Его противник все еще таскал с собой «Стопы юношей».
– Ну, эта дребедень! – сказал он. – Богатые старушки в Париже – шарлатаны средних лет – всякие там ателье – завывание фальцетом. Это не молодежь.
Теодор прекратил разговор о «Стопах юношей», не назвав себя.
К тому времени, как они доехали до Севенокса, оба обнаруживали признаки утомления. Каждый из них успел высказать свои основные положения, и не один, а много раз, в самой различной форме. Залитый солнцем ландшафт Кента с его хмельниками и фруктовыми садами мирно и плавно двигался за окном.
Некоторое время они сидели молча, каждый размышлял о закоснелом упрямстве другого.
Затем у Теодора возникло желание подвести итог их расхождениям.
– Нет, – начал он внушительно. – Вы мечтатель.
Молодой человек, не разжимая своего большого, плотно захлопнутого рта, отрицательно замотал головой.
– Вы упускаете из виду вечные, основные свойства человеческой природы, сэр. Вот в чем ваша ошибка. Вы могли бы построить этот ваш пресловутый плановый мир только при одном условии, а именно: если бы человечество было не тем, что оно есть.
– Мы его переделаем, – сказал молодой человек. – Воспитаем.
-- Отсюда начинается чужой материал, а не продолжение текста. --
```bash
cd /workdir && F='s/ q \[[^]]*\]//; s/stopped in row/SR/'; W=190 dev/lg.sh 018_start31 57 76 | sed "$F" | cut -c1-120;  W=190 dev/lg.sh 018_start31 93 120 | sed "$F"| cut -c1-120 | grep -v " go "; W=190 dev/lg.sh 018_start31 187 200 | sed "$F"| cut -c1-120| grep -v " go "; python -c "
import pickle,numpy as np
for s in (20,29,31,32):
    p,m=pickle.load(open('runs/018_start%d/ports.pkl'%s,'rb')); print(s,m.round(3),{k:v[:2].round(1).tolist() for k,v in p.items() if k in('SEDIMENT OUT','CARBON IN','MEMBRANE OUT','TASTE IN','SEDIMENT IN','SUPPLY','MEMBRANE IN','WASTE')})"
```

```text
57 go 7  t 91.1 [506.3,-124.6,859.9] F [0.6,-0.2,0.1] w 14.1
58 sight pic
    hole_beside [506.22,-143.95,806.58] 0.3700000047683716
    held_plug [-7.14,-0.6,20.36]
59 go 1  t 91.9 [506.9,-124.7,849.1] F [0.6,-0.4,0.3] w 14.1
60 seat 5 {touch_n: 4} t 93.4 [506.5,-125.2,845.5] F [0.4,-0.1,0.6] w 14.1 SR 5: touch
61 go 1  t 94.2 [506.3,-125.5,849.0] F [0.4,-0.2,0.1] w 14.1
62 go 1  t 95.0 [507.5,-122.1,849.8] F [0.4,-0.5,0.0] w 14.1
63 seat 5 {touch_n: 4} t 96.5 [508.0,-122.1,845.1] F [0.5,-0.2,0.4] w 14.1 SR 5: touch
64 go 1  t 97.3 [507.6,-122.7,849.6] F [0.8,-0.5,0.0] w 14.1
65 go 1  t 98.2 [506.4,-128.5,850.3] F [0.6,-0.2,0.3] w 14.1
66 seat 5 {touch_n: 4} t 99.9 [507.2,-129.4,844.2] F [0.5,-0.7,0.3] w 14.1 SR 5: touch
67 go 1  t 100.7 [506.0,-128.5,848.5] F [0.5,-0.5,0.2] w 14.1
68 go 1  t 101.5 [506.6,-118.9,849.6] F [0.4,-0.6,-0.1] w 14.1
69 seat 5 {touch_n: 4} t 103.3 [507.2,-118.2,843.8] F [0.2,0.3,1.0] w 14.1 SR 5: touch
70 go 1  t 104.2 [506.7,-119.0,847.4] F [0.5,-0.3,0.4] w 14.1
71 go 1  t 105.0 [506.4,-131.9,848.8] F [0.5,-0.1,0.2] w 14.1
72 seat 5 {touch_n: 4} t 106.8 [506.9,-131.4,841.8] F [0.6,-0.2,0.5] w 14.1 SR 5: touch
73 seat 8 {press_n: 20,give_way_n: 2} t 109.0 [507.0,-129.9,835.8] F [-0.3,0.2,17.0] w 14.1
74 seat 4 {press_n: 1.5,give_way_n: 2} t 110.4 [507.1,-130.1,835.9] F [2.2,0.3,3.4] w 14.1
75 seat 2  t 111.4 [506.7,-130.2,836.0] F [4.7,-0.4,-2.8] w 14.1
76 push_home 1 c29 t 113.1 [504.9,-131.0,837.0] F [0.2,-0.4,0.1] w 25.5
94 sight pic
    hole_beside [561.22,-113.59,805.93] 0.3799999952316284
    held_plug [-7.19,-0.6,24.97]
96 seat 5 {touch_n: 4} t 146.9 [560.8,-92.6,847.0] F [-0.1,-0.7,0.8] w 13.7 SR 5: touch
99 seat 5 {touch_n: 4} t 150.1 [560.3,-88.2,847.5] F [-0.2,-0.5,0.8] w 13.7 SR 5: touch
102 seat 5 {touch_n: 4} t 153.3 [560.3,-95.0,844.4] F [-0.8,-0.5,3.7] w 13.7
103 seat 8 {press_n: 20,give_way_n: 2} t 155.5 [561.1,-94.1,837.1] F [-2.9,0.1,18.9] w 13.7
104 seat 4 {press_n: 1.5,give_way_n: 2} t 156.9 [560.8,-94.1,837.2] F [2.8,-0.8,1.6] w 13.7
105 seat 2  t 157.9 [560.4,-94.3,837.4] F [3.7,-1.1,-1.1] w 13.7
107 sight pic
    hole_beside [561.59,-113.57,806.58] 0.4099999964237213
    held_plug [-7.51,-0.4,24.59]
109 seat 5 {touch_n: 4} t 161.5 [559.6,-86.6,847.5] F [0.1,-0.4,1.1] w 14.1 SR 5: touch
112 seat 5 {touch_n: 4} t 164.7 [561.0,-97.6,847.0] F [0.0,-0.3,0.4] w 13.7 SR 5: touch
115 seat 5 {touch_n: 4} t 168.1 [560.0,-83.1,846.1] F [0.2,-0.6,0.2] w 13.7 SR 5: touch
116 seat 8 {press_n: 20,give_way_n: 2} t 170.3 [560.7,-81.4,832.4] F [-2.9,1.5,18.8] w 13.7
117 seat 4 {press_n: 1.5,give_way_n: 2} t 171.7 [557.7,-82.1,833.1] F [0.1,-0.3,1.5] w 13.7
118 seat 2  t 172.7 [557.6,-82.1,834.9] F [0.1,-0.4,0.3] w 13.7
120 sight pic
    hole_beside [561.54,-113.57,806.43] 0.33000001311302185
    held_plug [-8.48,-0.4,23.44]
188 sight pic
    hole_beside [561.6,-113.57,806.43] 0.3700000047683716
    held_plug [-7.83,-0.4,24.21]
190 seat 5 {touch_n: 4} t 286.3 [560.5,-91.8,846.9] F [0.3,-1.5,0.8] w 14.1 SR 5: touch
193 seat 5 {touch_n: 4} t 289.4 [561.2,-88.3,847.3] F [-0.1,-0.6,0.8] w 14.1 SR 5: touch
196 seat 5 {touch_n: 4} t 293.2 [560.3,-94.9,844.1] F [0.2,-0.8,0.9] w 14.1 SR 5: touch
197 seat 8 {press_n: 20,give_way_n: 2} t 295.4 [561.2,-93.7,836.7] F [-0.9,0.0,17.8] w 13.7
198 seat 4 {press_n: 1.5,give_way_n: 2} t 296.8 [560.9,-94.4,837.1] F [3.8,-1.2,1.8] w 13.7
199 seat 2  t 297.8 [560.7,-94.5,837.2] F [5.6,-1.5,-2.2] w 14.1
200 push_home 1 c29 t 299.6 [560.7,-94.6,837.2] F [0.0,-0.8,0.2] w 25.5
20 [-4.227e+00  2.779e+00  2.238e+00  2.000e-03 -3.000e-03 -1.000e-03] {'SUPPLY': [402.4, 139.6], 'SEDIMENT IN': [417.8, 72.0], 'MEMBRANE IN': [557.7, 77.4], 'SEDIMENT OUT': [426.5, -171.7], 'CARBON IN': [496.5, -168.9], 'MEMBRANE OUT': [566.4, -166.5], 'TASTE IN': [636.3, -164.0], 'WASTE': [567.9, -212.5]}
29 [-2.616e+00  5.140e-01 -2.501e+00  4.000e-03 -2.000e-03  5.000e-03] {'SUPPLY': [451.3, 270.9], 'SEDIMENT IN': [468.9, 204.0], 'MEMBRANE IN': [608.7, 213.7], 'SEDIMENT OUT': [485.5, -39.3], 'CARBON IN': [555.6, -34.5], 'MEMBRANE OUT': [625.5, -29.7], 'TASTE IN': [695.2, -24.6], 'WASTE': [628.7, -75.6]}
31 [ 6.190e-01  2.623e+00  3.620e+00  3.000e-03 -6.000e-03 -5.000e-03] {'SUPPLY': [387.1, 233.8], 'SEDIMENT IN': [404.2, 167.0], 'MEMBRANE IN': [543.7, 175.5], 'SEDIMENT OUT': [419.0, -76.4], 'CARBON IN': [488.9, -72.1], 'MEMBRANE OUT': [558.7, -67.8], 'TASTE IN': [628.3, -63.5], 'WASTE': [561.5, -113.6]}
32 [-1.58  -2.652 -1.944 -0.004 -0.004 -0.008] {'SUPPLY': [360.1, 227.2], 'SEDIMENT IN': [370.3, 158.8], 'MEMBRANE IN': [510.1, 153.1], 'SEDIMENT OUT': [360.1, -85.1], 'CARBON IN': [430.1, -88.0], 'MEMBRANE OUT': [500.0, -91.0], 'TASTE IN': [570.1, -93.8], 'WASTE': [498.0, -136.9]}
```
– Воспитание – это шлифовка! Воспитанием не переделаешь. Предположим даже, что ваши мечты в какой‑то мере осуществимы; так вот, я спрашиваю вас, можно ли это реально осуществить? Вы говорите о таких, как вы. А много ли таких, как вы? Которые усвоят ваши идеи и будут распространять ваши книги? (Надо полагать, что такого рода книги уже имеются?) Вы так поглощены тем, чтобы протащить эту вашу тоненькую ниточку, что не видите ни проволок, ни канатов, ни цепей, да, цепей, которые тянут в обратную сторону. Во всех направлениях. У истинно энергичных и сильных людей совсем другие идеи, а не эти ваши бредни. Эта мешанина научного гуманизма с большевизмом, которую проповедуете вы и ваш профессор, – это чистейший вздор, простите, что я говорю так прямо, бессмыслица для всякого нормального, трезво мыслящего человека, человека, который по природе своей солдат, хозяин, правитель. У нас совсем другие жизненные ценности. Для нас это все слишком высоко и слишком тонко. Мы верим в гордость и в господство. Верим в преданность одного человека другому. Мы верим в более ощутимые и глубже затрагивающие нас понятия верности, в пылкое безумство личной любви, в королевский сан, в доблестное ведение войны, в красоту благородных усилий и высокую трагедию.
– Я должен поверить вам на слово, что вы во все это верите, – сказал молодой человек. – Это вполне соответствует тому духу, в котором наши государственные умы старались действовать со времени войны. Но, боже милостивый, все это мы можем изменить!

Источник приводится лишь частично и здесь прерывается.